How I Shipped 3 Production SaaS Backends in 30 Days Using Claude Code (Without Context Loss Destroying Everything)

Published: (February 14, 2026 at 02:08 PM EST)
6 min read
Source: Dev.to

Source: Dev.to

I’ve been using Claude Code for the last 4 months to build SaaS back‑ends. Love it. Until I don’t.

You know the pattern.

DayWhat Happens
1Claude writes beautiful auth logic. You’re impressed.
3You ask it to add Stripe webhooks.
5Auth is broken. No idea what changed.
7Context window full → start a new session.
8“Wait, what database schema are we using again?”

Every. Single. Time.

I end up spending more time re‑explaining my project than actually building it. The “brilliant colleague with amnesia” metaphor is painfully accurate.

The Context‑Loss Problem

Mid‑session drift

Claude starts with async/await, then randomly switches to .then() chains 200 lines later. Why? Context degradation – the model “forgets” earlier patterns as the conversation grows.

Schema amnesia

I define a users table with specific columns in message 5. By message 40 Claude is suggesting queries for columns that don’t exist.

Security regression

Row‑level‑security policies carefully set up in Phase 1 are completely ignored when adding features in Phase 3.

The Groundhog‑Day effect

Close laptop Friday → open Monday → spend 30 minutes re‑explaining the entire project before Claude can write a single line.

What I Tried (and Failed)

  • Longer prompts with full context – hit token limits; quality degraded anyway.
  • Custom instructions – too vague, didn’t persist across sessions.
  • Separate chats for each feature – lost the big picture, broke dependencies.
  • Manual “memory dumps” – exhausting and error‑prone.

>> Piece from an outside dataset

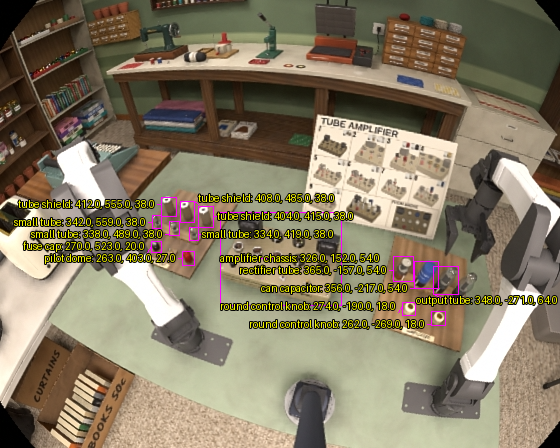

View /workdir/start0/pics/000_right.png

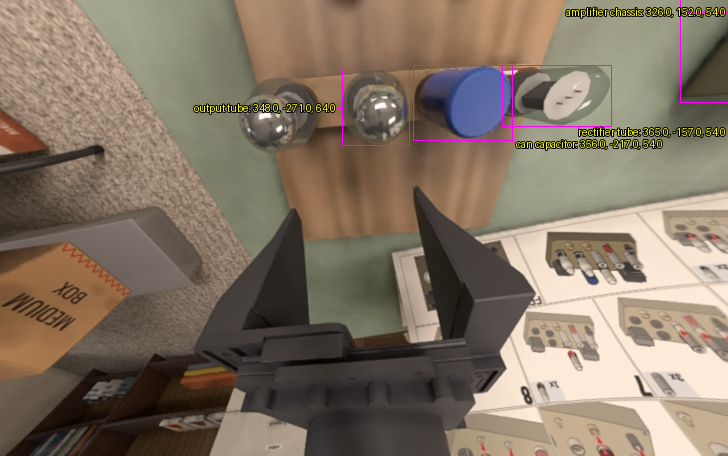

The fundamental issue: LLMs have working memory, not long‑term memory. They’re brilliant in the moment, terrible at maintaining state.

What Actually Fixed It: Multi‑Agent Orchestration

The problem isn’t the AI; it’s the workflow. Human developers don’t keep entire codebases in their heads either. We use:

  • Documentation
  • Design docs
  • Database schemas
  • API specs
  • External references that persist.

I built a system that orchestrates Claude through specialized agents, each with a fresh context window and a specific job.

The Four Files That Maintain State

FilePurpose
PROJECT.mdVision document – problem being solved, target users & workflows, core value proposition, success criteria.
REQUIREMENTS.mdTraceable feature definitions – unique IDs (e.g., AUTH-01, PAY-02), v1 scope, v2 scope, out‑of‑scope, acceptance criteria.
ROADMAP.mdPhased execution plan – Phase 0 (infra), Phase 1 (core), Phase 2 (supporting), Phase 3 (polish); each requirement mapped to a phase.
STATE.mdLiving memory – completed phases (locked), current phase (modifiable), exact DB DDL, API routes (paths, methods, business logic), architectural decisions.

Each file is sized to avoid context degradation (under 10 k tokens) and serves as a single source of truth for both humans and AI.

The Multi‑Agent System

Research agents (run in parallel before coding)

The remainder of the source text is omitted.